UC Davis passes divestment resolution, years of work continues
This op-ed was co-written by Yazan Amro and Evan Sandlin. Yazan is a grad student studying Physiology at Case Western Reserve University and also an undergrad University of California at Davis Alum and Evan is a Political Science Grad student at UC Davis.
On Thursday night, the University of California at Davis joined the growing list of UC campuses that have passed resolutions calling for divestment from corporations profiting from the Israeli occupation of Palestine. With 8 yes votes, 2 no votes, and 2 abstentions, the student senate at UC Davis formally recommended the UC Regents to withdraw all investments in Veolia Environment, Raytheon, Caterpillar Inc., and G4S.
The passing of the resolution at UC Davis means that seven out of nine UC student governments have now voted in favor of urging the UC Regents to divest. Earlier this year UAW 2865, the UC graduate student union, passed a similar resolution that called on both the UAW and the UC to divest from Israeli occupation. These events signal an important turning point in the call for Boycott Divest and Sanction (BDS) and demonstrate that the moral argument for divestment, at least among university students, has shifted.
The adoption of the BDS resolution at UC Davis was the culmination of a three-year effort by the UC Davis branch of Students for Justice in Palestine as well as other dedicated pro-Palestinian students, and typifies the kind of trajectory that BDS battles have taken. The first divestment campaign at UC Davis was introduced in Spring of 2013 and never made it to the Senate table because the resolution was rejected in commission hearings. The following year, the resolution passed a majority of the commissions and was seen at the senate table but resulted in a 5-5-2 tie. However, the Associated Students, University of California at Davis Vice President’s abstaining vote failed to break the tie and ended in a 5-5-3 failure.
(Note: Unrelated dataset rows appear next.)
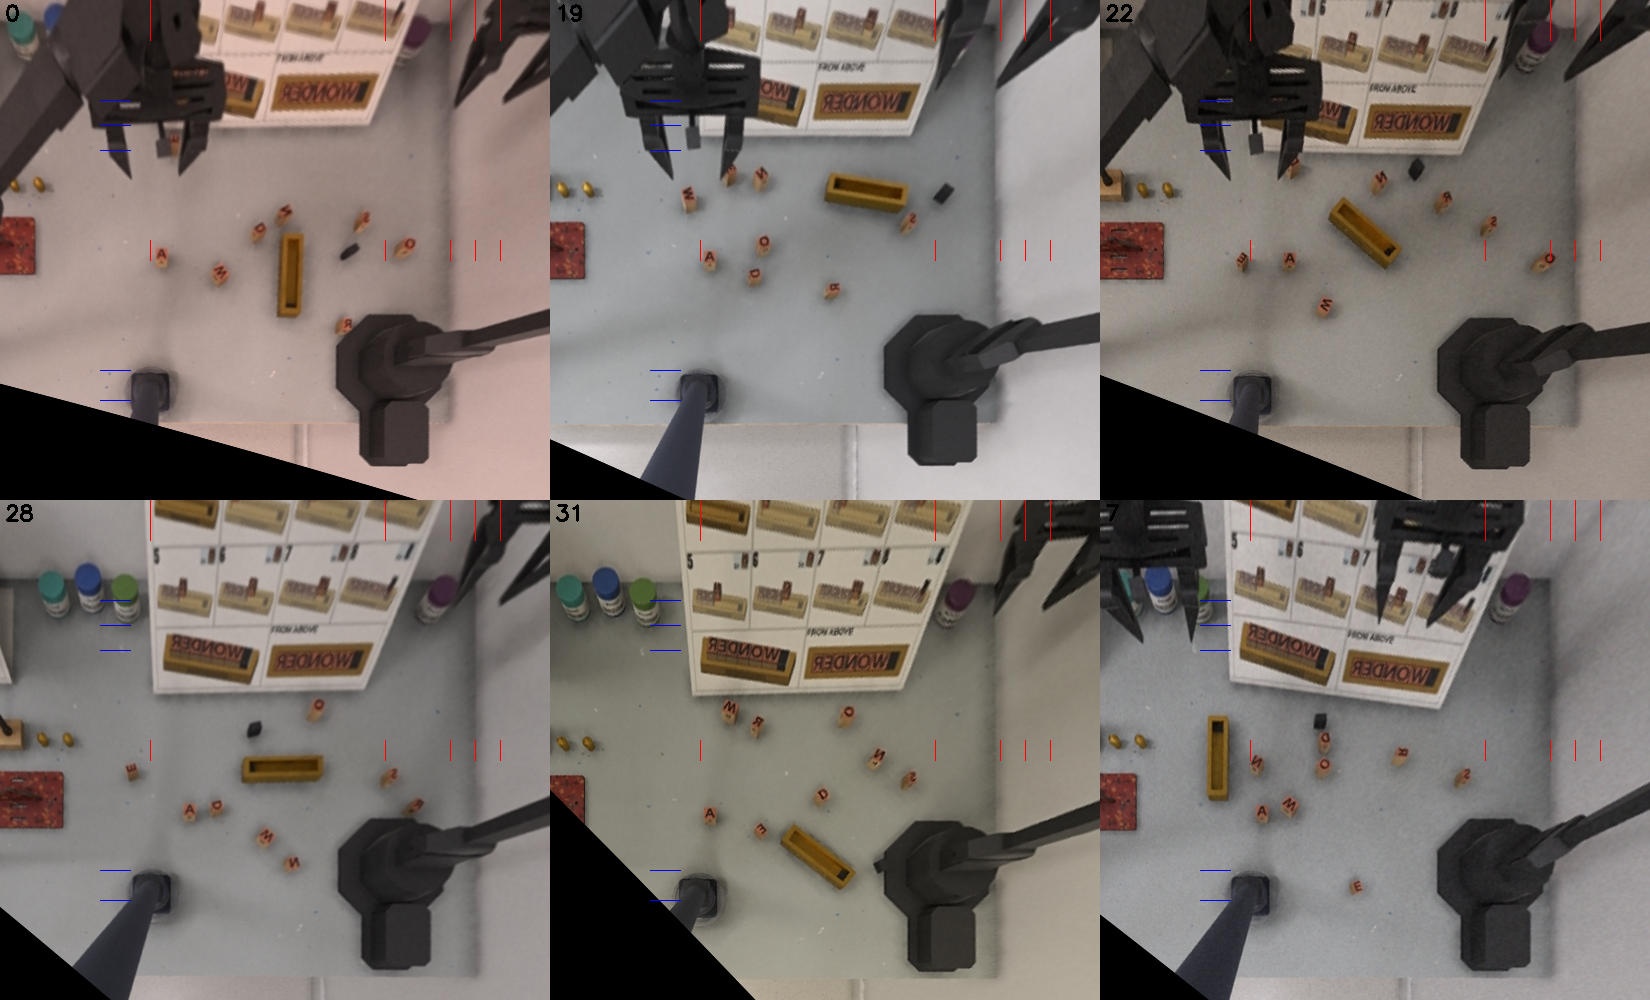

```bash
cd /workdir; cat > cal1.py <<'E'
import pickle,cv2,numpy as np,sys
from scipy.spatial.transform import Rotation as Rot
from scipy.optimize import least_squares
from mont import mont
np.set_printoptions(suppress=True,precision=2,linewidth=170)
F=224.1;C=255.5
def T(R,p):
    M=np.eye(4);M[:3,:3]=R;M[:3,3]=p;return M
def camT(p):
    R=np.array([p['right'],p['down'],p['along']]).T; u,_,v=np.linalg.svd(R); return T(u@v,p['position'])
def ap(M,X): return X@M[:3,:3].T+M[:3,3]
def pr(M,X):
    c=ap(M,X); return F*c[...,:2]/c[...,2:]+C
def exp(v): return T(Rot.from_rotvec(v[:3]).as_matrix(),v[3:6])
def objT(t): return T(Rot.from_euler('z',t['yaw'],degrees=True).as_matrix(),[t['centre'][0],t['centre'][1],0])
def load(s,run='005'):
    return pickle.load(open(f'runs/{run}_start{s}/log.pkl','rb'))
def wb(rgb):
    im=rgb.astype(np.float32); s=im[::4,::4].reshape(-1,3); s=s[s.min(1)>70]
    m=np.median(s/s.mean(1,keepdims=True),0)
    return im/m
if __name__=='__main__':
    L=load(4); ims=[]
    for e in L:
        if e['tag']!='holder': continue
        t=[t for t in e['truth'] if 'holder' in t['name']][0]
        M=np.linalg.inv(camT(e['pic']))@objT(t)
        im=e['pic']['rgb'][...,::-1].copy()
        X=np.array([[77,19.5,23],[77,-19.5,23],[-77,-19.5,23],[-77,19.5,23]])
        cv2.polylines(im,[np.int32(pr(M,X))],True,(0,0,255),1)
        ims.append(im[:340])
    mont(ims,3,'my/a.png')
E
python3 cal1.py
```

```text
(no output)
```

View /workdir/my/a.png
The time spent between each successive campaign was marked by extensive coalition building and educating the campus community. Over the past two years, student organizers immersed themselves in campus politics to better represent the voice of marginalized students. This paved the way for open discussion of the Palestinian narrative in the context of larger campus-wide progressive student movements. From UC tuition hike protests, to Black Lives Matter and Ayotzinapa campaigns, the rising consciousness among UC Davis students became an essential aspect of campus culture. The BDS campaign became an opportunity for progressive student activists to mobilize and demand institutional transparency and accountability. The success of BDS at UC Davis is a testament to the strength of coalition building that transcends identity lines, and unites a socially conscious student body in the fight for justice.
The Palestinian narrative has also resonated with the larger campus community because it is simple and compelling: The UC system is investing in companies that assist Israel in violating international law and the human rights of the Palestinian people. This narrative has only been reinforced further after the brutal 2014 summer massacre in Gaza, which even the most apathetic have trouble stomaching. In contrast, the pro-Israeli narrative is complicated. Zionists must explain images of Palestinian suffering while at the same time attempting to absolve Israel of responsibility. Furthermore, even if one accedes to the story of “complication” and “two-sides,” the logic for monetary neutrality still holds. Thus, Zionist students must also make the case why one “side” should be supported over the other. In this they have failed miserably. As a result they have had to resort to the usual mix of conflating anti-Zionism with anti-Semitism and simply lying about the facts on the ground. This was the approach taken at the UC Davis Senate meeting during the divestment vote, where Aggies for Israel President, Julia Reifkind, implicitly compared pro-BDS students to Nazis and then claimed the bill was factually incorrect, all while walking out without offering a single correction or amendment.
Like the movement to divest from South African apartheid, the effort to divest from Israeli occupation and colonization has been spearheaded and embraced by young university students. While student governments continue to adopt BDS, there is a larger battle looming. Pro-BDS students must eventually take these initiatives and place them before university administrators that are oftentimes hostile. At UC Davis, Chancellor Linda Katehi, who visited Israel in 2012 and has been friendly with the Anti-Defamation League, issued an immediate condemnation of the recently passed BDS resolution and claimed that it was “not supported” by the University, by which she means the UC administration.
Divestment operates within a human rights framework to expose the hypocrisy of institutions such as the UC system, that profess to uphold itself to the “highest ethical standards,” while their unethical investments contributing to apartheid are in clear contradiction of these standards. UC Davis students have joined the growing list of universities committed to holding Israel and its supporters accountable to international law and Palestinian rights. More pressure will be needed on the UC Regents to make divestment an actuality. Nonetheless, this victory is a beautiful step in the long road of eradicating apartheid and systemic oppression of the Palestinian people.